Company fired employee and then told clients she resigned
A British Columbia employer violated a termination clause in its employment contract with a worker it fired for cause after one year of service and must pay her $45,000 in termination pay and aggravated damages, the B.C. Supreme Court has ruled.
Sian Davies came to Canada from Wales in 1988 and worked as a nanny. In 2006, she started a home daycare business called Daisy Chain and over the next few years obtained an early childhood education (ECE) certificate and a diploma in kindergarten and preschool teaching.
In 2015 Davies met Derek Du, who owned a business call Shineray. Du wanted to establish a daycare facility as part of Shineray’s business and was looking for a qualified person who could manage it. Du offered Davies and her Daisy Chain business the position of manager of the daycare on March 16, and Davies signed it three days later.
The contract — set to run for five years and end on July 1, 2020 — called Davies an independent contractor, but referred to her “employment and duties,” which involved setting up the daycare program, curriculum and daily operation structures, recruiting staff, creating a marketing strategy, and setting up safety procedures and regulations. The contract also set targets for Davies to meet, such as achieving a certain amount of annual net profit by September 2016 and increasing that to a certain amount in subsequent months.

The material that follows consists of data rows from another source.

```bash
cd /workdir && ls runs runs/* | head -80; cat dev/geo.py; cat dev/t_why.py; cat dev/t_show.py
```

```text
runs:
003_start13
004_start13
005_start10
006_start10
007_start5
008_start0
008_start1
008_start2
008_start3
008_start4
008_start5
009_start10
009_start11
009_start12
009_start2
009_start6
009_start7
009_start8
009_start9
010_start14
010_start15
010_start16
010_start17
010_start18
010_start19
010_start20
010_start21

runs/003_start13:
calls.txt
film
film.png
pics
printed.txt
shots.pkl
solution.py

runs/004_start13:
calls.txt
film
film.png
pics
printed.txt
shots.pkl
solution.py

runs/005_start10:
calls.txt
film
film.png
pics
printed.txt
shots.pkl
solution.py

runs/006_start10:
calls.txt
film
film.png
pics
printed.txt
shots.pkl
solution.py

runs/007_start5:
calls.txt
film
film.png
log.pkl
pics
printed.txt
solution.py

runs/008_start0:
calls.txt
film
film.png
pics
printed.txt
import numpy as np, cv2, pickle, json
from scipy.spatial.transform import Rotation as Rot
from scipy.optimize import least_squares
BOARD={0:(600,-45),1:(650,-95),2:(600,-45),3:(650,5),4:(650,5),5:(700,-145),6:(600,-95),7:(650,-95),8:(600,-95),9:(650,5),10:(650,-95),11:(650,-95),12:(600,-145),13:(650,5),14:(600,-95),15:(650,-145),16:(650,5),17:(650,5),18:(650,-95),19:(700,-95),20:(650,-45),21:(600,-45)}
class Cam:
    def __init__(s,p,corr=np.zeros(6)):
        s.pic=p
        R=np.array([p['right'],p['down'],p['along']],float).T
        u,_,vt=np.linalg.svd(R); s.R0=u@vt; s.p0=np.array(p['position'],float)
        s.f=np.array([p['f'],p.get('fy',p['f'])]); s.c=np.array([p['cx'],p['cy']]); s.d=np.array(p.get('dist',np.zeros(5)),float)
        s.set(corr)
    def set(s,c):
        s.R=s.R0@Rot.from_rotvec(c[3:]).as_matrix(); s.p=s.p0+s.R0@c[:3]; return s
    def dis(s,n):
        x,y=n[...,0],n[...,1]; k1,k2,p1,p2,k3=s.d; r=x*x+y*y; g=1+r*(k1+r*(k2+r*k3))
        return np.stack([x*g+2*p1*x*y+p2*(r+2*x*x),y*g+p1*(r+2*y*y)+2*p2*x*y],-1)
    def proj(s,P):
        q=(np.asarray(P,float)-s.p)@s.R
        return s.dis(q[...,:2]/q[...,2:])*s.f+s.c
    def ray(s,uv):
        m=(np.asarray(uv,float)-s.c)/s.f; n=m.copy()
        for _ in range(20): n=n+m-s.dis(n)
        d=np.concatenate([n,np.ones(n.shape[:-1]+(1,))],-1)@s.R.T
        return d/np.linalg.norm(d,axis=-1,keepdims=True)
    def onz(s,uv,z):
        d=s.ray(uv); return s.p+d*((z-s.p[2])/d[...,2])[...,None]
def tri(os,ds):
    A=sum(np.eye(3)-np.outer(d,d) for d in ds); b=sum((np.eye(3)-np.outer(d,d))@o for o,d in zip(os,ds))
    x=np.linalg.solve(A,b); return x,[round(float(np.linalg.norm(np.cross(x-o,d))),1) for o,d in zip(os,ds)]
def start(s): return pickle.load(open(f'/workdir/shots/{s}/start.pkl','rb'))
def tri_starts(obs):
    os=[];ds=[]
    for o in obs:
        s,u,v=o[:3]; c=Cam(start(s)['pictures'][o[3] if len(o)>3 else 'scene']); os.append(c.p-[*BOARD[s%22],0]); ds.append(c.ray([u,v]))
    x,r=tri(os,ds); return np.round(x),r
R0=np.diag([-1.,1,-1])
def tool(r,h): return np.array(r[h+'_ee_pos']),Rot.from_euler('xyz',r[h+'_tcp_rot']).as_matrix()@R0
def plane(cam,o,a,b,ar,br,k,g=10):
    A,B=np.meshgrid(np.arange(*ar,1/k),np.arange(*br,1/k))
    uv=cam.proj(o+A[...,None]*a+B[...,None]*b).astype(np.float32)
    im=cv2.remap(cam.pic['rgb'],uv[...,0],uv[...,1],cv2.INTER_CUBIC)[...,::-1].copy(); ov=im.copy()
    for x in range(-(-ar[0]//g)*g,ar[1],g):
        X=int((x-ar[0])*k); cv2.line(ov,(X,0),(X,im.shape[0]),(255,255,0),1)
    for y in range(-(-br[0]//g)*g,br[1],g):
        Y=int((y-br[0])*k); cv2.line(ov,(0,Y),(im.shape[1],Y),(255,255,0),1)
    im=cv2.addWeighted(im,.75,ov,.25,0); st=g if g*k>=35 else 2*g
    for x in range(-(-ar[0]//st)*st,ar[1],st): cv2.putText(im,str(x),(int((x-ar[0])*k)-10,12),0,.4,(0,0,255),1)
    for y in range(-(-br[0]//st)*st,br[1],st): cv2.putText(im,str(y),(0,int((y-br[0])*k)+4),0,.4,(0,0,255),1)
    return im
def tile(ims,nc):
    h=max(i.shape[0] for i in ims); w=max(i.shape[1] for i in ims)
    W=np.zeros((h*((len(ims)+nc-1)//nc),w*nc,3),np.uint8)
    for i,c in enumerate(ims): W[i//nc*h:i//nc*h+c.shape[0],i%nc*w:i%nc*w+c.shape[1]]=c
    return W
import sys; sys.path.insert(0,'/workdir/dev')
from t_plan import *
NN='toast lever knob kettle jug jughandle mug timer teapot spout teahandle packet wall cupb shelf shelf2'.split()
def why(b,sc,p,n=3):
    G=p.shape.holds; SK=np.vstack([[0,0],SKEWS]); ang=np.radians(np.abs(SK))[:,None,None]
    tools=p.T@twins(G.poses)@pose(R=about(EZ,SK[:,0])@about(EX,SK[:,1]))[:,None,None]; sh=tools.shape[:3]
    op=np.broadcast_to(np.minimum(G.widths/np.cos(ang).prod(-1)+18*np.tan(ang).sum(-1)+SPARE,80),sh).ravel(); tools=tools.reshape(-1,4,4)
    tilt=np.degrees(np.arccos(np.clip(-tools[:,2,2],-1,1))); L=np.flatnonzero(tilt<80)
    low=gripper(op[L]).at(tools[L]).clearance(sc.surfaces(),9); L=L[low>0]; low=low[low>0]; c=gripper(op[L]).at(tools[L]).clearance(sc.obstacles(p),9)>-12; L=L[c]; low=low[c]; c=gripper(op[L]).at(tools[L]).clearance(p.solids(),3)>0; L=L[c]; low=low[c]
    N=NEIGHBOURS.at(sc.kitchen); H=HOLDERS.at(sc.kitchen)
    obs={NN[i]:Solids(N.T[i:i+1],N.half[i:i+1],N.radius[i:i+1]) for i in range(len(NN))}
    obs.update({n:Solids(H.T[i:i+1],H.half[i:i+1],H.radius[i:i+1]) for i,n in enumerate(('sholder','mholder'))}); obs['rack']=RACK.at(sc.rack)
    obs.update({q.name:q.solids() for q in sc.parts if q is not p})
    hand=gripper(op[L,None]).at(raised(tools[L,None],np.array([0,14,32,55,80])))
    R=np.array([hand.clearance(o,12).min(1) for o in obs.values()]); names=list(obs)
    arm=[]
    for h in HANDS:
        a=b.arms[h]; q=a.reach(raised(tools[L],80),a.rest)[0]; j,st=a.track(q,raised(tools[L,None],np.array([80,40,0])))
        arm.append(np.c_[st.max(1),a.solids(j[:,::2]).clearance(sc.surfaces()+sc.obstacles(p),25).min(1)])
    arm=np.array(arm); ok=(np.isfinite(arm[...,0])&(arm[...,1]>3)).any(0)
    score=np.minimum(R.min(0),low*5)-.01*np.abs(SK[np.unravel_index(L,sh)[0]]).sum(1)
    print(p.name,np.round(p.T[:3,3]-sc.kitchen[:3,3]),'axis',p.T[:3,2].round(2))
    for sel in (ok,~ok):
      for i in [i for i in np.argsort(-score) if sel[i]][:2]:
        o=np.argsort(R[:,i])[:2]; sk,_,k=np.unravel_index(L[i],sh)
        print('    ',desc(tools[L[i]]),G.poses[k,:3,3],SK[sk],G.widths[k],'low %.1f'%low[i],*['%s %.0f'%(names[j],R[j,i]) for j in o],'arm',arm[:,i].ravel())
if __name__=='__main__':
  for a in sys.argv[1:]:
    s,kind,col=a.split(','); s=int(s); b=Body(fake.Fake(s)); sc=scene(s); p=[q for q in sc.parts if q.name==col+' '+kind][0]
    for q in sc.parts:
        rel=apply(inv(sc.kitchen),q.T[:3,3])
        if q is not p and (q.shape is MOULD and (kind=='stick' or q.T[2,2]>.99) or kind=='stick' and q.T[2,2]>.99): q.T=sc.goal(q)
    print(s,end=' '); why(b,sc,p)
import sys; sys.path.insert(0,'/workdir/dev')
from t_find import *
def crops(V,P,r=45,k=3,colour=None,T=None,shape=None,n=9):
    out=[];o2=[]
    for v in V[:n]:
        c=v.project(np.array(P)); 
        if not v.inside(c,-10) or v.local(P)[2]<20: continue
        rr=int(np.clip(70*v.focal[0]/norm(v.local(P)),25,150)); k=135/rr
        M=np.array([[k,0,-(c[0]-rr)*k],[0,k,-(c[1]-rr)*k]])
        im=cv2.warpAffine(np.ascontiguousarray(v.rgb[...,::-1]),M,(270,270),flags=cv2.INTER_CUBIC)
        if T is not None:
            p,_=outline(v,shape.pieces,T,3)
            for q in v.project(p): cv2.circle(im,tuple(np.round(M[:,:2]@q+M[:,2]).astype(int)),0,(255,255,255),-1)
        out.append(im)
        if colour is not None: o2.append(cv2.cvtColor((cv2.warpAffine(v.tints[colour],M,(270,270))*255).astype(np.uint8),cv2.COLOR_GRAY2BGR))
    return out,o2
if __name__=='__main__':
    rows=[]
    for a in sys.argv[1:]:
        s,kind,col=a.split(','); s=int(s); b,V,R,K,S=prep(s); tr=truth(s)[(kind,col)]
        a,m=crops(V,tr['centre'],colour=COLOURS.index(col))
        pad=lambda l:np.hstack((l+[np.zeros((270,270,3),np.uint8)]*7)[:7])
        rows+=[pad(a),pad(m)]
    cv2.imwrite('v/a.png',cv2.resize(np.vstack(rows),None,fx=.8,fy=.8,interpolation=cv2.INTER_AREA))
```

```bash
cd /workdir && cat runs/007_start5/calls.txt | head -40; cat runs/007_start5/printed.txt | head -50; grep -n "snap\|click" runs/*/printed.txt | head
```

The contract stipulated that if Davies failed to meet targets "in any consecutive two years during the initial term, the agreement may be terminated by Shineray.” It also allowed Shineray to terminate the agreement “with or without cause by providing you with three months’ notice of cancellation. In such an event, the company shall have no further liability or obligation to you and you will have no action, claim or demand against the company at common law or under statute.”
Though the first stage of new the daycare business required setup before July 2015, the contract set out the start date of Davies’ employment as July 1. As a result, she did some preparation work before she started getting paid — including discussions with the local health authority, paperwork, and recruitment advertising. Davies brought a significant amount of educational materials, equipment, and furniture that were property of her Daisy Chain business.
The new daycare business, called Ladybird Montessori Learning Academy, was licensed and opened in September 2015.
In January 2016, Davies received two emails from a representative of Du that expressed concern about expenses, enrolment, and how much time Davies spent doing banking. Du’s wife — who had been teaching ballet at the Shineray-owned daycare facility, was asked to take over Ladybird's banking.
On March 30, 2016, Shineray terminated Davies’ employment. Her letter of termination explained that she had failed to provide organized reports and failed to achieve more than one-half of the promised revenue. As a result, Ladybird had lost more the $130,000 since it had opened. Davies was ordered to return all relevant documents, materials, inventory, and assets by April 5.
Davies was shocked and met with Du that day, but the termination proceeded. Afraid that Shineray was already removing her access to email and the facility, she brought some friends and a U-Haul truck to Ladybird that evening and took all the materials and equipment that were property of her business, Daisy Chain.
Finding itself short of materials, Ladybird sent a letter signed by Du to parents of the daycare’s children saying the situation was “due to the sudden resignation of Sian Davies and the disappearance of our school equipment.”
Davies sued for breach of a fixed-term contract and aggravated and punitive damages.
The court found that, while the contract called Davies an independent contractor, the offer was for “employment” and Shineray controlled most aspects of her job. The reality was that “Davies was hired as an employee and the contract, which is between her and Shineray, is a contract of employment,” said the court.
The court also found that the termination clause clearly stated that Davies was entitled to three months’ notice regardless of whether the termination was for cause or not. As a result, it didn’t matter whether Shineray had established just cause — but the court noted that although Shineray referred to $130,000 in losses in the termination letter, it provided no evidence supporting that figure. The court also determined that the January 2016 emails to Davies expressing concerns were vague and didn’t constitute a warning that her employment was in jeopardy. Even if it was, Davies wasn’t given enough time to improve before her termination, the court said.
The court ordered Shineray to pay Davies three months’ pay in lieu of notice — as stipulated in the termination clause, which allowed the company to terminate the contract before its five-year fixed-term elapsed. Since Davies was paid $5,000 per month under the contract, she was owed $15,000 in termination pay.
The court also found that Shineray misrepresented the reason for Davies’ departure and essentially accused her of stealing equipment that didn’t belong to her in the letter to parents. This was “untruthful, misleading and unduly insensitive, constituting conduct made unfairly and in bad faith” that shocked Davies and cause her mental distress. In addition, Davies actions in quickly clearing out equipment that belonged to her was fuelled by the company itself when it abruptly and wrongfully terminated her, the court said in ordering Shineray to pay another $30,000 in aggravated damages, for a total award of $45,000. See Davies v. Canada Shineray Suppliers Group Inc., 2017 CarswellBC 520 (B.C. S.C.).